Troisième situation : la correction croisée. Au lieu de ramasser les copies, on les échange. L’étudiant A doit comprendre et expliquer l’erreur de l’étudiant B. Et très souvent, un pair explique mieux que nous, parce qu’il utilise des mots plus proches de la réalité de l’autre. C’est de l’étayage entre apprenants.
Et en fait, le socio-constructivisme ne se limite pas à la salle de classe. Il est partout autour de nous. Prenons l’apprentissage de la conduite, mais vu autrement.
Vous ne progressez pas seulement grâce au moniteur. Vous progressez aussi en discutant avec d’autres élèves conducteurs. Vous échangez des astuces, vous racontez vos erreurs, vous comparez vos expériences. L’un vous dit comment il a enfin réussi son démarrage en côte, un autre vous explique comment il gère les priorités à droite. Chacun apporte une pièce du puzzle,
et votre manière de conduire se construit dans ces échanges.
Même chose pour les jeux vidéo multijoueurs. Ce n’est pas seulement en regardant un joueur plus fort que vous progressez, mais en parlant stratégie ensemble, en négociant des rôles, en analysant une partie après coup. « Tu aurais dû passer par là », « La prochaine fois, on tente autrement ».
Le savoir n’est pas transmis verticalement : il est co-construit par le groupe.

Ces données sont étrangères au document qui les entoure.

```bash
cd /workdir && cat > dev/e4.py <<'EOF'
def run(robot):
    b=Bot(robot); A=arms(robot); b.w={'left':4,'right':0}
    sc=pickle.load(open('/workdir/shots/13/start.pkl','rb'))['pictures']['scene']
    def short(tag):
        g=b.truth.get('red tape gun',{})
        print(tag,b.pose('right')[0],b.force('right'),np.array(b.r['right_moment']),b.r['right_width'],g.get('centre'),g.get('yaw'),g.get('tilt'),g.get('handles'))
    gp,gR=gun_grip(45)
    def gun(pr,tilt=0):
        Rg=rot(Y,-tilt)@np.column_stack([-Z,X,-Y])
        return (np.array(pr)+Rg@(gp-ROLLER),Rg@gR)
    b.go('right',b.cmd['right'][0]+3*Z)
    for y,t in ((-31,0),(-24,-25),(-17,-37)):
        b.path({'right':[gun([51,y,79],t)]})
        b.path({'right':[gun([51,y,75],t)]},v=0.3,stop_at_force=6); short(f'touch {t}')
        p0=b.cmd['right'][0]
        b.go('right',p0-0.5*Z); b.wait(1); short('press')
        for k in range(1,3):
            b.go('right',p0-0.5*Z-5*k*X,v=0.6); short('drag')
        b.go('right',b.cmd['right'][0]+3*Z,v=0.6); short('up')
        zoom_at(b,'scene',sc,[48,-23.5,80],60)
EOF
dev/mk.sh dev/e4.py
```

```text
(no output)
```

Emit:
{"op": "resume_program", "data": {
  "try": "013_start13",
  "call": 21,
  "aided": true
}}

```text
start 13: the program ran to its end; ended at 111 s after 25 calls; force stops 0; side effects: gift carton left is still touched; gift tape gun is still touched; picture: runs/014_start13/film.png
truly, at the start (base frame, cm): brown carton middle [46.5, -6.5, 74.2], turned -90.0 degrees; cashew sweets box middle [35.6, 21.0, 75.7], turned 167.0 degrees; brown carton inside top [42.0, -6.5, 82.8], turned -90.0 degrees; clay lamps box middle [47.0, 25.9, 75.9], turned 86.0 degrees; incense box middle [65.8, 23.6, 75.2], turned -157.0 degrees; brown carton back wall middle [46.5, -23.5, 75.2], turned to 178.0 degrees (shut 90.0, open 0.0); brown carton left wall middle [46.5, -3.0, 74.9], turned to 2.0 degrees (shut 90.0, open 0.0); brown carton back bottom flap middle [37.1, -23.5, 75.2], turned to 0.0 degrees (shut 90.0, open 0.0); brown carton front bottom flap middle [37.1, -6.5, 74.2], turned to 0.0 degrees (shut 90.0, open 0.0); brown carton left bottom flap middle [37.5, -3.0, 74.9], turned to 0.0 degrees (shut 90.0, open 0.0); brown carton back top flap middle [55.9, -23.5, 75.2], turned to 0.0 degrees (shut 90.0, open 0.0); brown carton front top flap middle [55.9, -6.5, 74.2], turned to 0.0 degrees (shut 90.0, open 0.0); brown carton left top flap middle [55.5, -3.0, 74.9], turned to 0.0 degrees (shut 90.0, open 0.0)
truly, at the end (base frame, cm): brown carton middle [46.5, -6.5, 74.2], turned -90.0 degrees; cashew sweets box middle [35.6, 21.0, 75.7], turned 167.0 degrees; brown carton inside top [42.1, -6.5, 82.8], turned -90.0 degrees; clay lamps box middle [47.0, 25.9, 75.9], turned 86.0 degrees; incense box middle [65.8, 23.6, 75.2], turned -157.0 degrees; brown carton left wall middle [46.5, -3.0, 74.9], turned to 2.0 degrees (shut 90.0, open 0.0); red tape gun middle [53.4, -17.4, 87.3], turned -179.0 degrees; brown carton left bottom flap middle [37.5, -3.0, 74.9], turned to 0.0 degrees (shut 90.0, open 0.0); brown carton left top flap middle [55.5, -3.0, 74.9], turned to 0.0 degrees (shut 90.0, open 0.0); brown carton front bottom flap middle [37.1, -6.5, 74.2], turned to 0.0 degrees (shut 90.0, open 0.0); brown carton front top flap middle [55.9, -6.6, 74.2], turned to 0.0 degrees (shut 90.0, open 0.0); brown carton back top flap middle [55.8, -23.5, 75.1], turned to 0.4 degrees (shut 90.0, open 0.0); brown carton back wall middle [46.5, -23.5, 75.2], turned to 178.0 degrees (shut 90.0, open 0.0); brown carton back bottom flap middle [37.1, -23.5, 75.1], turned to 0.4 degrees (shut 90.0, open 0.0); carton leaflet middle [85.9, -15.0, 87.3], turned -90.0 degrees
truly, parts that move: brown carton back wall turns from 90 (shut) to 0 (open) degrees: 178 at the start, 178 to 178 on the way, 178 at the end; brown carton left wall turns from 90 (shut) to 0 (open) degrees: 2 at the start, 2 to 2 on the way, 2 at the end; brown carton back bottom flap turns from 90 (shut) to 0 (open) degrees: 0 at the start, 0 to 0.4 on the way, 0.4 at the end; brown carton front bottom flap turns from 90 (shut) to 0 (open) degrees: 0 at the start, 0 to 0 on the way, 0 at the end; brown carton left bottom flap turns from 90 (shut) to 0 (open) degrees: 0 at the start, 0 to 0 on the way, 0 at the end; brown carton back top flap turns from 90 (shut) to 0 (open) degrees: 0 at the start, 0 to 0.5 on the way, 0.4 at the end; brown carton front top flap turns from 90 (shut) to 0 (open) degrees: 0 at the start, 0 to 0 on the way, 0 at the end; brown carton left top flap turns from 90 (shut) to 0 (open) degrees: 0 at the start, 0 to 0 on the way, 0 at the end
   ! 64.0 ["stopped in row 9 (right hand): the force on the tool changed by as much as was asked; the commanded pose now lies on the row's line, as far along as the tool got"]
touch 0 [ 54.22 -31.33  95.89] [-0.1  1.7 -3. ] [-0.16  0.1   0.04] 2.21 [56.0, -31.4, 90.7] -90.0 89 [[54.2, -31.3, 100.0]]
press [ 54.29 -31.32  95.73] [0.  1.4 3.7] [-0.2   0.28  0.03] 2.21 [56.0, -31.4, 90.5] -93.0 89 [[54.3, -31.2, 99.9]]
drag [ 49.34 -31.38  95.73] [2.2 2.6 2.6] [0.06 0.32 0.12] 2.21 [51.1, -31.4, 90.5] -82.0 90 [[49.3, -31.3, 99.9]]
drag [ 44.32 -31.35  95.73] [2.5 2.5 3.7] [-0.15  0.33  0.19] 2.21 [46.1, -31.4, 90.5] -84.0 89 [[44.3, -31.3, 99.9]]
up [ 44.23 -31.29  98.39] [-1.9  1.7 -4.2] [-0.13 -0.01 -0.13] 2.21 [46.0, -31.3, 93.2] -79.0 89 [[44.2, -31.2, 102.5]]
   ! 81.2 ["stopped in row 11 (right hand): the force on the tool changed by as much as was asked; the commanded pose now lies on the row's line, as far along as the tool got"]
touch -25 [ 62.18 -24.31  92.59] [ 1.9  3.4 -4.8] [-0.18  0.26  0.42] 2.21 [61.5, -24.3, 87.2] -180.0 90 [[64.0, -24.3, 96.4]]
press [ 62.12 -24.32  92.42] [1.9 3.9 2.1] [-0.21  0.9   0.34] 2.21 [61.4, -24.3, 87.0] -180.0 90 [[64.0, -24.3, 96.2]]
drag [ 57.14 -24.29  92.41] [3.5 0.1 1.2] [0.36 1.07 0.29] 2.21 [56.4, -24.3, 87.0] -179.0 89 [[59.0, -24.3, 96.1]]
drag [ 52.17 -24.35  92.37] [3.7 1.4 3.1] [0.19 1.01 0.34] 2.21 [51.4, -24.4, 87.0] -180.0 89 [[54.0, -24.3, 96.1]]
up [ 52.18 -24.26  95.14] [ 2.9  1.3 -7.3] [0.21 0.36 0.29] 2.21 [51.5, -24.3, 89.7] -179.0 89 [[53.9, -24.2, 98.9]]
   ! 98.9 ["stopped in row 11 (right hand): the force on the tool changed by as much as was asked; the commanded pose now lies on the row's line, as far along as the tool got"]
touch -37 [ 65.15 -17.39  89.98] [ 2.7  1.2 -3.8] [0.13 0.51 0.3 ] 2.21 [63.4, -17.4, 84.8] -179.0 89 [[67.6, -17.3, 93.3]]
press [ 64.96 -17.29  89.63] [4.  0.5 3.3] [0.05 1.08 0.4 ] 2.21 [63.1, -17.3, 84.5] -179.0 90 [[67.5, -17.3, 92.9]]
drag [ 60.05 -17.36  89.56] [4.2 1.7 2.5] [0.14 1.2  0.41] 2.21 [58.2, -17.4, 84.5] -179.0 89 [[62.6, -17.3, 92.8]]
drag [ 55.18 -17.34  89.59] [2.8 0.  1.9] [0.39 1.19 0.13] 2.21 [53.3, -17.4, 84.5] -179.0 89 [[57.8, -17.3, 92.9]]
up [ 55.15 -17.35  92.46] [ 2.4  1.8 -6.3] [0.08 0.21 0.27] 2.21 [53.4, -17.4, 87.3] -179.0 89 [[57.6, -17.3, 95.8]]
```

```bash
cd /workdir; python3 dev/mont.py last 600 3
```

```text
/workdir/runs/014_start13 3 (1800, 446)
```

Et en cuisine, ce n’est pas simplement quelqu’un qui vous montre un geste.
C’est souvent une discussion à plusieurs autour du plan de travail. On goûte, on débat.
« Je mettrais plus d’épices »,
« Non, attends, laisse cuire encore un peu ».
On ajuste ensemble, on se met d’accord, et la réussite du plat est le résultat de cette négociation collective.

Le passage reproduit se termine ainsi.